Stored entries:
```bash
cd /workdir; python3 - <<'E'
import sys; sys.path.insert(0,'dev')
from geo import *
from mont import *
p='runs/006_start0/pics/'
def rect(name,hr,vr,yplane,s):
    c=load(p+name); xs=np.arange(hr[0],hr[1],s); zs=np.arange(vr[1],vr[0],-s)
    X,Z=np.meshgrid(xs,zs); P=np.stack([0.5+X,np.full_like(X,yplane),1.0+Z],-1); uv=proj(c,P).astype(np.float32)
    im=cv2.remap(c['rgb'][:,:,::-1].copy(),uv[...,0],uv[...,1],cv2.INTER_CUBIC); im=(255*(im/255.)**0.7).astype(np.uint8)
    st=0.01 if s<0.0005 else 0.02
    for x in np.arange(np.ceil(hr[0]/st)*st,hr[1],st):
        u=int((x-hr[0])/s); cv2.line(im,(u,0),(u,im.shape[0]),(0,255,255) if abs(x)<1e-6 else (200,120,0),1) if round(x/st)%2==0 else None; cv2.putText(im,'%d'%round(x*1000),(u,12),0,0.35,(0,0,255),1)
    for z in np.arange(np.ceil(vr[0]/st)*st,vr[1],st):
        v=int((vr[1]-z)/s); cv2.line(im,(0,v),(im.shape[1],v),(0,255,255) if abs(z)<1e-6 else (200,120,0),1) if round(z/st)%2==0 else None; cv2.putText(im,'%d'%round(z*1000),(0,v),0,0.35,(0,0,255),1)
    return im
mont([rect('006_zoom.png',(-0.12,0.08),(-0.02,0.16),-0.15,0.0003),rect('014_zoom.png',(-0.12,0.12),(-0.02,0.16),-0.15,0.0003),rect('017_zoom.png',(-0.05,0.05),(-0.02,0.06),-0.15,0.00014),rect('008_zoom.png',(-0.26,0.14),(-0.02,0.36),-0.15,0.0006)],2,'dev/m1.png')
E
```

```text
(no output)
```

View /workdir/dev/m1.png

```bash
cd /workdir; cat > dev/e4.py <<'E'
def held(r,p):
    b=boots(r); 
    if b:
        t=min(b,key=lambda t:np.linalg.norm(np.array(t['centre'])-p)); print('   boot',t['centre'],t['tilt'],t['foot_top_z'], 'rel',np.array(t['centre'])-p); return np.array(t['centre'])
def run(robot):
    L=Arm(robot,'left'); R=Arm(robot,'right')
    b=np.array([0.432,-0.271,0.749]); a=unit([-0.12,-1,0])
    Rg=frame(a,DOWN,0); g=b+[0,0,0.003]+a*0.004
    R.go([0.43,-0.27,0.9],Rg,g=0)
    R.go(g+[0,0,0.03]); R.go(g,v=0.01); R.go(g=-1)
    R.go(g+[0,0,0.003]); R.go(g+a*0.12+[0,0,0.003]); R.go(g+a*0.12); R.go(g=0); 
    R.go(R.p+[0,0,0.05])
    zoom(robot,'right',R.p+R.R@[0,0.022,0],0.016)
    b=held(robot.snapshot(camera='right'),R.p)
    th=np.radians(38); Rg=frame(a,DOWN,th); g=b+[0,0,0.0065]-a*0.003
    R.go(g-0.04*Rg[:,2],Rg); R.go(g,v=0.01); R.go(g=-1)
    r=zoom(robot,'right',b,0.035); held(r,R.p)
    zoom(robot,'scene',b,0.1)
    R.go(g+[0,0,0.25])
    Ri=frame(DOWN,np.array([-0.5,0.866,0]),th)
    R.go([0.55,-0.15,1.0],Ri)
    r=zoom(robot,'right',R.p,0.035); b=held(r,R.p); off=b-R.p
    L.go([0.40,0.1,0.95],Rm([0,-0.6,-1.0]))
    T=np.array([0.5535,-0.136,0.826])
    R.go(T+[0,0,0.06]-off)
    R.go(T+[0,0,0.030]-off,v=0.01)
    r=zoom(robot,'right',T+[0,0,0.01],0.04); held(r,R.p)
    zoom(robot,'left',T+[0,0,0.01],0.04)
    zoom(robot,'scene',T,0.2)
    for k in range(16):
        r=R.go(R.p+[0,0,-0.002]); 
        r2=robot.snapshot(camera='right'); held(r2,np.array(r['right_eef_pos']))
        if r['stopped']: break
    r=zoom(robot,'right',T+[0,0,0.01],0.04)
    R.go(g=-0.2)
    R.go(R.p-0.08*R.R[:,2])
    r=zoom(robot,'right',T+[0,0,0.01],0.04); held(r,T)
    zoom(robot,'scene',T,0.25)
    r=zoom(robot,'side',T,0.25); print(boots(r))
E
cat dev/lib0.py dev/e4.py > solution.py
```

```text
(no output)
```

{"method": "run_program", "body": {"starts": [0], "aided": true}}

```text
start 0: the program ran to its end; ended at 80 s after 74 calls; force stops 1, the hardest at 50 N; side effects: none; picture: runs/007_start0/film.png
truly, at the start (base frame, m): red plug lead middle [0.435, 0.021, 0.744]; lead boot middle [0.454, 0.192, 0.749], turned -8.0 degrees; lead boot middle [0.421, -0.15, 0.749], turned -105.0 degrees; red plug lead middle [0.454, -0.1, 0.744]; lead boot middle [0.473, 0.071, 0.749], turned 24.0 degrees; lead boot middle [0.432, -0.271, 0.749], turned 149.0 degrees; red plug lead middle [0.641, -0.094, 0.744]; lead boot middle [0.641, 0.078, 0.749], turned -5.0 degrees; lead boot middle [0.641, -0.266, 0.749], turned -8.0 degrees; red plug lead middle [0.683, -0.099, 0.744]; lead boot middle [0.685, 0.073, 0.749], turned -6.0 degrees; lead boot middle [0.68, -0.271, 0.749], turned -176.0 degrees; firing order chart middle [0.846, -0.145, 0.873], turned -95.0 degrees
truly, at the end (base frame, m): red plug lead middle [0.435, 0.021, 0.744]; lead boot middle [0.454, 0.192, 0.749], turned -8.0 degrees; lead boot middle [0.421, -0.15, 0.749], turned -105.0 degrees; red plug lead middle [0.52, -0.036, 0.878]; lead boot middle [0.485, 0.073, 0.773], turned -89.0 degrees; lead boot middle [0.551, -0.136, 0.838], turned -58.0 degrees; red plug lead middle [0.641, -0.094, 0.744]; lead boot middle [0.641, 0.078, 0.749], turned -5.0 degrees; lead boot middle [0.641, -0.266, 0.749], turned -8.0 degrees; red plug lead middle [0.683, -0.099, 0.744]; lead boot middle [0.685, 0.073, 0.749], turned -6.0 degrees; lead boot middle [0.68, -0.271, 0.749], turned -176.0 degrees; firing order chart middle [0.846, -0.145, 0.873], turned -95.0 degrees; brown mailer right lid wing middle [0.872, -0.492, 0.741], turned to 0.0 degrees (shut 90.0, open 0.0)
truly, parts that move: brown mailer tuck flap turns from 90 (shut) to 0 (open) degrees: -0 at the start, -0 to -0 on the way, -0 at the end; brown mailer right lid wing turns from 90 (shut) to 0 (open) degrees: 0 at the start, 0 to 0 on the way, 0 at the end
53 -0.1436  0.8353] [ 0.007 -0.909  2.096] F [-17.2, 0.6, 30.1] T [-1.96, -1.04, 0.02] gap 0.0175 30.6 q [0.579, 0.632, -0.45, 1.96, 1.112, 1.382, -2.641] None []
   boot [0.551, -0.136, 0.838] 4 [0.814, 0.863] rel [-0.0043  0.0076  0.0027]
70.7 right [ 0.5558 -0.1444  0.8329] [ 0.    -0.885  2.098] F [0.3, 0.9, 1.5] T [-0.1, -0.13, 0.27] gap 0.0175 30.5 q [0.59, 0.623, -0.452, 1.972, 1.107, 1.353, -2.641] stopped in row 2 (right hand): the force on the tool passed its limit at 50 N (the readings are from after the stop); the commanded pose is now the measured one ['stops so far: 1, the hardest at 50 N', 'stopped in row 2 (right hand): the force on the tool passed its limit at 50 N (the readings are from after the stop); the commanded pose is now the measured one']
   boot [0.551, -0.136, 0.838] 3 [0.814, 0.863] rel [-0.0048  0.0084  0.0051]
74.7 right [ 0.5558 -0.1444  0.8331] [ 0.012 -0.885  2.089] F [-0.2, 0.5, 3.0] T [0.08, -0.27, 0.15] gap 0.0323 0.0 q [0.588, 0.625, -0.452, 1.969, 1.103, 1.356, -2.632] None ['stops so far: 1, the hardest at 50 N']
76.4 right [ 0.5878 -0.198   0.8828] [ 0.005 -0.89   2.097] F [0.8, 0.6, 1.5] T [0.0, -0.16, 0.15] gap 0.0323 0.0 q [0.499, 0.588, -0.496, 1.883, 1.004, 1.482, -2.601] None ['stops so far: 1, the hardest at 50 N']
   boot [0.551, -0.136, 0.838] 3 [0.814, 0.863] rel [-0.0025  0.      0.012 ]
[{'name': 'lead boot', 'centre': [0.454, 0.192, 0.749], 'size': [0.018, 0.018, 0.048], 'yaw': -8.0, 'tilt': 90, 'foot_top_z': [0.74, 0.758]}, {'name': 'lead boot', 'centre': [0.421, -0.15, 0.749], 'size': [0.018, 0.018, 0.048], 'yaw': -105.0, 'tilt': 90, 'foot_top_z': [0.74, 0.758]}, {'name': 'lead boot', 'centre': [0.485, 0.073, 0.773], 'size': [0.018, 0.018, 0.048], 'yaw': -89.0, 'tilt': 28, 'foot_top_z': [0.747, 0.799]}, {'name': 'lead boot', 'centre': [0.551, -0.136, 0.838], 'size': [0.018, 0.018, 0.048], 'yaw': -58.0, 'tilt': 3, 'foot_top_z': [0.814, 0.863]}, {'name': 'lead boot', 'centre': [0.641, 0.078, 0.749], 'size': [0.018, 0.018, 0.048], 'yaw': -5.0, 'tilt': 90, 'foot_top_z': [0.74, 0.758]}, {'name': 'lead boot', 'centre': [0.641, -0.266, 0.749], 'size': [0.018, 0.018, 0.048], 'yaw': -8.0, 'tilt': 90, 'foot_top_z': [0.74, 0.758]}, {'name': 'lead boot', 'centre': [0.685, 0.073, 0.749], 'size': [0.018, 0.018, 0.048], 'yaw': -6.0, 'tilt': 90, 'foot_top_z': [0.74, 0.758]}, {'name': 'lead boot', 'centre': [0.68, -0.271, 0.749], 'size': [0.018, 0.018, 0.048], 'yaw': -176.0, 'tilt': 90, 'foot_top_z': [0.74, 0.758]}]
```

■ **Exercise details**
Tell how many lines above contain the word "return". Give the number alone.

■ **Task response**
2